[Coco] Remembering the Deluxe Color Computer....

Rogelio Perea os9dude at gmail.com
Mon Jun 20 08:12:29 EDT 2011


On Mon, Jun 20, 2011 at 4:22 AM, Nick Marentes wrote:

>From a video display point of view, the CoCo 1/2 was pitiful and archaic
> compared to most of the competing computers of the time (not counting budget
> systems like the sinclair).


I recall going to a store back in 1980 and they had both a TI 99/4A and a
VIC-20 on display - the local Radio Shack was on the same shopping mall and
it was easy and convenient to compare the machines. Since the beginning the
CoCo's limited 32x16 text display was a winner for me as compared to the
other two computers mentioned above, mainly because it was clean and
uncluttered... the VIC-20 paled in comparison; the TI's was better but it's
price and awkward keyboard were enough to dent my interest.

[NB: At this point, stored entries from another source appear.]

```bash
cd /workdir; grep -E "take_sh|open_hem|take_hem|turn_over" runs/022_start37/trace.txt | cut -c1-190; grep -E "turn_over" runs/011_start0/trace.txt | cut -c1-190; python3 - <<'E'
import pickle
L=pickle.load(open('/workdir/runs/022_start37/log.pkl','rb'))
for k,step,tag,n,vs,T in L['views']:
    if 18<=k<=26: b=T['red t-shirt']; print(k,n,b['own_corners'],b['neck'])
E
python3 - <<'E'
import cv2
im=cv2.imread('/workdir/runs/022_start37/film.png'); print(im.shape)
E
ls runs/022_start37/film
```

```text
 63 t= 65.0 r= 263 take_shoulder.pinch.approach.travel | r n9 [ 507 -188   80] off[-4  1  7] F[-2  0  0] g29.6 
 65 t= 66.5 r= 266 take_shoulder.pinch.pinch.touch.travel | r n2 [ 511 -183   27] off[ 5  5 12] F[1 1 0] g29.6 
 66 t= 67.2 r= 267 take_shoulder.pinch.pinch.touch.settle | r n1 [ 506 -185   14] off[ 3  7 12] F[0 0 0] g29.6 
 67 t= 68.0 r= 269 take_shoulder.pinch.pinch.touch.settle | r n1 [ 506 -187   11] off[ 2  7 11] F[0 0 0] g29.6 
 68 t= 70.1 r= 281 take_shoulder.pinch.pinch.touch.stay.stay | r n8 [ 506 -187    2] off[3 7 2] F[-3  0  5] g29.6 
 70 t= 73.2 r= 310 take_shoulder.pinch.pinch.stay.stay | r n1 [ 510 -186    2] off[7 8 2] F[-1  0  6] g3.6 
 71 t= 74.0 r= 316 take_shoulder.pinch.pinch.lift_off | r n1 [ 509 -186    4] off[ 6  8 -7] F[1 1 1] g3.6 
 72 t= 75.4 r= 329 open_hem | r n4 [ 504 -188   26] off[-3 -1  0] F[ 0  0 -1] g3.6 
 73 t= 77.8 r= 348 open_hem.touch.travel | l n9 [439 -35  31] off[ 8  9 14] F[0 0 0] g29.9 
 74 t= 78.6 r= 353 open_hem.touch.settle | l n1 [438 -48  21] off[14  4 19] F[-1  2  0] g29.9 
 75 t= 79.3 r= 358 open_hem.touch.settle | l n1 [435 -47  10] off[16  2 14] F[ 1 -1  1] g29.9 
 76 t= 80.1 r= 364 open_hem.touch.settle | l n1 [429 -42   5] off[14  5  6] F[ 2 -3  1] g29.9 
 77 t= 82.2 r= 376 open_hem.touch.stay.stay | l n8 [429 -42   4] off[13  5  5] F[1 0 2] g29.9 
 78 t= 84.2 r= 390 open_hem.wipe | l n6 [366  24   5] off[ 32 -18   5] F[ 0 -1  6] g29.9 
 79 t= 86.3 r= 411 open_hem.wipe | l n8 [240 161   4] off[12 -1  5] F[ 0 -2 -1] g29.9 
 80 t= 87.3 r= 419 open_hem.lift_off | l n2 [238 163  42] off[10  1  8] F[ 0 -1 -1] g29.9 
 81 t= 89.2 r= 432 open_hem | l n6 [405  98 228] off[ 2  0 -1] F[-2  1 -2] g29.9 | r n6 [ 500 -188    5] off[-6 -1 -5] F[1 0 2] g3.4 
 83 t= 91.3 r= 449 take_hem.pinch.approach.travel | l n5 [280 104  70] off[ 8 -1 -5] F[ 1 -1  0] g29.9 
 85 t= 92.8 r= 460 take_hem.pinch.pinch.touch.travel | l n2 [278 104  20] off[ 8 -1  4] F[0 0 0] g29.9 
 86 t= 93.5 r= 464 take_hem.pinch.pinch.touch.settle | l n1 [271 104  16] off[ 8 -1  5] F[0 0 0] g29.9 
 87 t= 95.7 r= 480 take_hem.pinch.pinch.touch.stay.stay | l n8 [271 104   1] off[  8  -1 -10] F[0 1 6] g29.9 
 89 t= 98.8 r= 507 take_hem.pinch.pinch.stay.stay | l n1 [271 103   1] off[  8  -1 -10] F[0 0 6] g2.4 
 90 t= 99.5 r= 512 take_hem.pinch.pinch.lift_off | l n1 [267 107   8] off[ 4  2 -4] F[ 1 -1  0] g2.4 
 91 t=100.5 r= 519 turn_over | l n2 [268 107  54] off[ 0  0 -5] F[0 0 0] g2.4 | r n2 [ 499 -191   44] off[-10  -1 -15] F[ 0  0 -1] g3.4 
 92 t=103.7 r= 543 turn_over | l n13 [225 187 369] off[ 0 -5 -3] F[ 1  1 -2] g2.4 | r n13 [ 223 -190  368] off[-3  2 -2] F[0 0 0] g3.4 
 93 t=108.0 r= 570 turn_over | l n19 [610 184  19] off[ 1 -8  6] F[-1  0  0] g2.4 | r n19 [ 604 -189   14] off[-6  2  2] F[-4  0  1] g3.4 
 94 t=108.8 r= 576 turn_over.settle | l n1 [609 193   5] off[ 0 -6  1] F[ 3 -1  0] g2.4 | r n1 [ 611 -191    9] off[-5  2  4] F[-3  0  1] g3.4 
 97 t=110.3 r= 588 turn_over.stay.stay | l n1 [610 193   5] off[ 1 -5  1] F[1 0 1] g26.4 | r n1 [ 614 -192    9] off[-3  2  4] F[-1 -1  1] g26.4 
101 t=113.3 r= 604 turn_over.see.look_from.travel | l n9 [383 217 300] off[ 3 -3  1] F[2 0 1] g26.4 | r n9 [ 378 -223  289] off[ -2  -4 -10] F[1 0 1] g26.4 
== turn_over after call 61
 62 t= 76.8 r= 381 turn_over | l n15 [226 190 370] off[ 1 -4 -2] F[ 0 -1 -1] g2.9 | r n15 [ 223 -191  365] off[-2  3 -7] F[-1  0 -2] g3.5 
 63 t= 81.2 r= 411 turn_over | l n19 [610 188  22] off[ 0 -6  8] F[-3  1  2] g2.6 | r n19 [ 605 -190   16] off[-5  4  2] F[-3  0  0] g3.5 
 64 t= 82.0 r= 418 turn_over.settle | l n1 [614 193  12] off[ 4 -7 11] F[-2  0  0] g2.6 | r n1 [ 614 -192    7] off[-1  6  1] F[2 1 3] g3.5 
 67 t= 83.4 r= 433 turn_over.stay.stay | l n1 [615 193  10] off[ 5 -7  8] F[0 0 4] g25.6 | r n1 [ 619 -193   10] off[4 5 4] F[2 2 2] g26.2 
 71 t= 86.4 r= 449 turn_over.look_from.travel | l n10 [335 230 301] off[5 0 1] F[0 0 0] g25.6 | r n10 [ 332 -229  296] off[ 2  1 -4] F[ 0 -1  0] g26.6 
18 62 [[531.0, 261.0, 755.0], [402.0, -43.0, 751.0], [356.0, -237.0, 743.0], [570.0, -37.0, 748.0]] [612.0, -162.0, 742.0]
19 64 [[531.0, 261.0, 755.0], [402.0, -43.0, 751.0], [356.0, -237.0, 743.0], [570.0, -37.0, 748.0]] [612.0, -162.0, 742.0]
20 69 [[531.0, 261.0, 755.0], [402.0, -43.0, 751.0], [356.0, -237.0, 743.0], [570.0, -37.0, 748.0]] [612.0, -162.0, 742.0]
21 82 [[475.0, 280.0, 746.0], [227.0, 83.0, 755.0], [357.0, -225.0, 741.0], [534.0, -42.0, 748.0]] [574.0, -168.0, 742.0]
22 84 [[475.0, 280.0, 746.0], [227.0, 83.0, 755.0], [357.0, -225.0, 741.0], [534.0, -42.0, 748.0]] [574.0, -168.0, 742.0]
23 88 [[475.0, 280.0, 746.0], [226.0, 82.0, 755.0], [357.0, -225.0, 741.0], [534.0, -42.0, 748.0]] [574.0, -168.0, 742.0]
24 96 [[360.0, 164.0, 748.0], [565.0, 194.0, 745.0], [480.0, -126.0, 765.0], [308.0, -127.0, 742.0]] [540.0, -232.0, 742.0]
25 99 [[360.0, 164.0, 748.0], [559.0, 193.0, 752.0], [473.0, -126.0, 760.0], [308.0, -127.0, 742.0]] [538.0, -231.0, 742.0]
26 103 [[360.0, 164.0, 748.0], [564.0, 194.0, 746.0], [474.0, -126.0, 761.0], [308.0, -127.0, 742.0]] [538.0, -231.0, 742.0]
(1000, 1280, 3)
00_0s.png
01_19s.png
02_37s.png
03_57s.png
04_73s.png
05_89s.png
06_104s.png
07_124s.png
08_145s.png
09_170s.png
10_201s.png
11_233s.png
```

Always have thought of the CoCo's VDG display as more of a technical needs
oriented one than a people's eye-candy pleaser. I could go on for hours
typing and editing BASIC and EDTASM programs using that limited display than
- say - the C64's 40x25, then again the C64 was introduced almost two years
after the firs CoCo came to be, so its graphics capabilities were more on
par with the times.

As a former TV repair-kid I understood why Motorola went the 32x16 route on
regards of a display that could be easily accommodated by a wide range of TV
sets, emphasis on the *wide* - so early in the game of of the home computers
there was the potential on many customers plugging their new toys into aging
TV sets and start complaining. So for the time maybe it was a good idea to
'stick' to the low text res display, play it safe.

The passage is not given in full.